There are six million Israelis. Only 4.8 million are Jewish. Fifteen percent of Israel’s citizens are Muslim Arabs, 900,000 people. They are Israeli Palestinians. They are, or are descended from, persons who did not become refugee in Israel’s war for independence in 1947-1948. (The other five percent of Israelis are neither Muslim nor Jewish.)

There are more than three million Palestinians in Gaza and the West Bank. Right now there are four million Muslims in Israel/West Bank/Gaza. Jews outnumber them by a mere 800,000. At current growth rates of each, in 14 years the ratio will be reversed: 6.7 million Muslims and 6 million Jews. …

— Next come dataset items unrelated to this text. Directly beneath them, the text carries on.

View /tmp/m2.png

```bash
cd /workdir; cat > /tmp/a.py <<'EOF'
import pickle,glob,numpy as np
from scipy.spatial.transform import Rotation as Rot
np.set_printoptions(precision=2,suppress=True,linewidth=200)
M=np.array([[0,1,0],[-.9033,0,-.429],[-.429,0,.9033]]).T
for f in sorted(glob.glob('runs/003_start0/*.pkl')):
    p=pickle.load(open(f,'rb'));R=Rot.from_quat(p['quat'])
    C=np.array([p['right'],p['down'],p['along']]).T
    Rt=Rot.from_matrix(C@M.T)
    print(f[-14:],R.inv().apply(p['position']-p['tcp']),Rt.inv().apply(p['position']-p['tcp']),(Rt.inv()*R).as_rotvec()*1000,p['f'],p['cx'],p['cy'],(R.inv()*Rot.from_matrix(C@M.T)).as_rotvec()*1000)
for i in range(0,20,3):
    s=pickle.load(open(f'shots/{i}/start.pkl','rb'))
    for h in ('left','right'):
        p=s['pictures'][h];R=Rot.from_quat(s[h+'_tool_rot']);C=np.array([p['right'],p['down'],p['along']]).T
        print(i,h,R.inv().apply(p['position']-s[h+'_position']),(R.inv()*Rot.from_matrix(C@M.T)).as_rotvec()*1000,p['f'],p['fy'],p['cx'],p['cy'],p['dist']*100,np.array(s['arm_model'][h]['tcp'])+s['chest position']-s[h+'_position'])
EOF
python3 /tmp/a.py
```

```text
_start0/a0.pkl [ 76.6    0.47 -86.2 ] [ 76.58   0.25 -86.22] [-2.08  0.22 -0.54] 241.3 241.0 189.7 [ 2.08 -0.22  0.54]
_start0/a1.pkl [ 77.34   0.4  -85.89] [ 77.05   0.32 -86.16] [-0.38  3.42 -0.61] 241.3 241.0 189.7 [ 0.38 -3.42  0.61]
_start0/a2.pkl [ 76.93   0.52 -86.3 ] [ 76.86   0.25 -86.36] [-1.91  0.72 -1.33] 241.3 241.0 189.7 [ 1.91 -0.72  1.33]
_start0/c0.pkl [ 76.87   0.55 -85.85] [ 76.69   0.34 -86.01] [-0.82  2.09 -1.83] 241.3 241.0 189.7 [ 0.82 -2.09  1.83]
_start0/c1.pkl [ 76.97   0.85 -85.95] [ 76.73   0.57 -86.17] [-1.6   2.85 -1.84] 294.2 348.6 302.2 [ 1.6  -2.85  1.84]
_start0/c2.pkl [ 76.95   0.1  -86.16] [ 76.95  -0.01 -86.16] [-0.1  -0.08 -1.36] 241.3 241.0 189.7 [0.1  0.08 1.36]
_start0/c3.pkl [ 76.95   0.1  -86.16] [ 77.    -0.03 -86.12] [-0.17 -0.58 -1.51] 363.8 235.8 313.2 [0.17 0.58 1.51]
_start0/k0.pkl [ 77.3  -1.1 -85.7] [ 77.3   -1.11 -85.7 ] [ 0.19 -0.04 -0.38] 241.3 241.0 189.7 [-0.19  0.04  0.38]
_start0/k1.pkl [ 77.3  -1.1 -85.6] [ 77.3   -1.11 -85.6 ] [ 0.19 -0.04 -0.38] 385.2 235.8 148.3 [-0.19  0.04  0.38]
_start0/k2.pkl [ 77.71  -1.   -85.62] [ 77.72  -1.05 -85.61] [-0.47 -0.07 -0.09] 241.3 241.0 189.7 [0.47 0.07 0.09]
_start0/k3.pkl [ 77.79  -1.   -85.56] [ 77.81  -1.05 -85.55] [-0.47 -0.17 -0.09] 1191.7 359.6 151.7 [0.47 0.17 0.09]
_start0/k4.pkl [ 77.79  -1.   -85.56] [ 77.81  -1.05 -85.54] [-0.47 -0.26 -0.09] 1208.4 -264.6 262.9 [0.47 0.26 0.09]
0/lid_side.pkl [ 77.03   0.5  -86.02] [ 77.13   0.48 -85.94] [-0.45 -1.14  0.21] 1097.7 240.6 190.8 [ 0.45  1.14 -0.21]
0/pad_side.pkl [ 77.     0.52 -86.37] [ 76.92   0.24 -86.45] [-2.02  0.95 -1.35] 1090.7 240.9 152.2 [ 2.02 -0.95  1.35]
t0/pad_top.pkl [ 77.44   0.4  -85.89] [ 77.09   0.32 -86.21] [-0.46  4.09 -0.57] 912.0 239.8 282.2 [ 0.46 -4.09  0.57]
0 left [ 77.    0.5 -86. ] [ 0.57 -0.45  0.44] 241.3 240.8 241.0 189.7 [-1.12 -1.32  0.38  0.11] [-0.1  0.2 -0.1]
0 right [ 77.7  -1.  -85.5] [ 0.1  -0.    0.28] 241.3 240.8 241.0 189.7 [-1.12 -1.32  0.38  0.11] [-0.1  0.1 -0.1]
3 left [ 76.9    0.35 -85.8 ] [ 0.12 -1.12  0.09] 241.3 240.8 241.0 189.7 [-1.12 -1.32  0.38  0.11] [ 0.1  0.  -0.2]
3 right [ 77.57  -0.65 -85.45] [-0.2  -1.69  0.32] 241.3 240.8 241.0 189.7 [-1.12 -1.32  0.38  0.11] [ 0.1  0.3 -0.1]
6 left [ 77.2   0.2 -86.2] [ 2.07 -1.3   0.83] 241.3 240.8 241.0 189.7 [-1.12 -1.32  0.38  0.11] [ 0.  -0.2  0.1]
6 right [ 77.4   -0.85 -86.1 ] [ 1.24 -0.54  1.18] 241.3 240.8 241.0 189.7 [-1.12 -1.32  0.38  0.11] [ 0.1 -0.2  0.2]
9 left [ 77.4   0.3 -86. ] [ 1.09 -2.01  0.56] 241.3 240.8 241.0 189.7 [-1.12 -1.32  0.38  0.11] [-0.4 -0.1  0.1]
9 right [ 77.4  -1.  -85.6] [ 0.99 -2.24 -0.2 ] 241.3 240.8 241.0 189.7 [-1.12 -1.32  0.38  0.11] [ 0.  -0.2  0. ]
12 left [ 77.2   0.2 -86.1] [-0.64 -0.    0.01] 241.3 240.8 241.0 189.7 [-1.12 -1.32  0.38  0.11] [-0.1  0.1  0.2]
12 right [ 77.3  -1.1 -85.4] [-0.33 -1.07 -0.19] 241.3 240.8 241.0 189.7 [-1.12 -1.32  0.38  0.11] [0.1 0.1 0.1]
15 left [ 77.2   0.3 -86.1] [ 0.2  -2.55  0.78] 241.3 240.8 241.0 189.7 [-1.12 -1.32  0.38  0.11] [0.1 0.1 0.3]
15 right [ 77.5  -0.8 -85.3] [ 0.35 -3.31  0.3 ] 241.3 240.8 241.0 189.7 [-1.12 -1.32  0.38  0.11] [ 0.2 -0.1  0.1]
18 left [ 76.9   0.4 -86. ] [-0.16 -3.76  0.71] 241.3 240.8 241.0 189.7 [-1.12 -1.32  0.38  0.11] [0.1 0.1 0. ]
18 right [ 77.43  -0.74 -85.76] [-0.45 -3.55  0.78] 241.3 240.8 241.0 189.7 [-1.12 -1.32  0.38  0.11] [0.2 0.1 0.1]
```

The only effective thing that Israel can do, militarily, is create conditions that force the Palestinians to abandon violence so that socio-political agreements may be reached. But even if this happens, the Muslim population bomb will keep ticking.

Maybe these data compelled Ariel Sharon to make the breathtaking concessions to the Palestinians.

So there is an enormous, if not actually massive, population shift going on between Europe and its southern and easter littorals. Except it’s not “between,” it’s one way. While the commentati lament the lack of economic integration of European societies for the North African and Middle Eastern immigrants, not altogether without justification, they may want to consider the population pressures that impel such large numbers of Muslims to move there. The Middle East itself is not exactly a land of brimming opportunity.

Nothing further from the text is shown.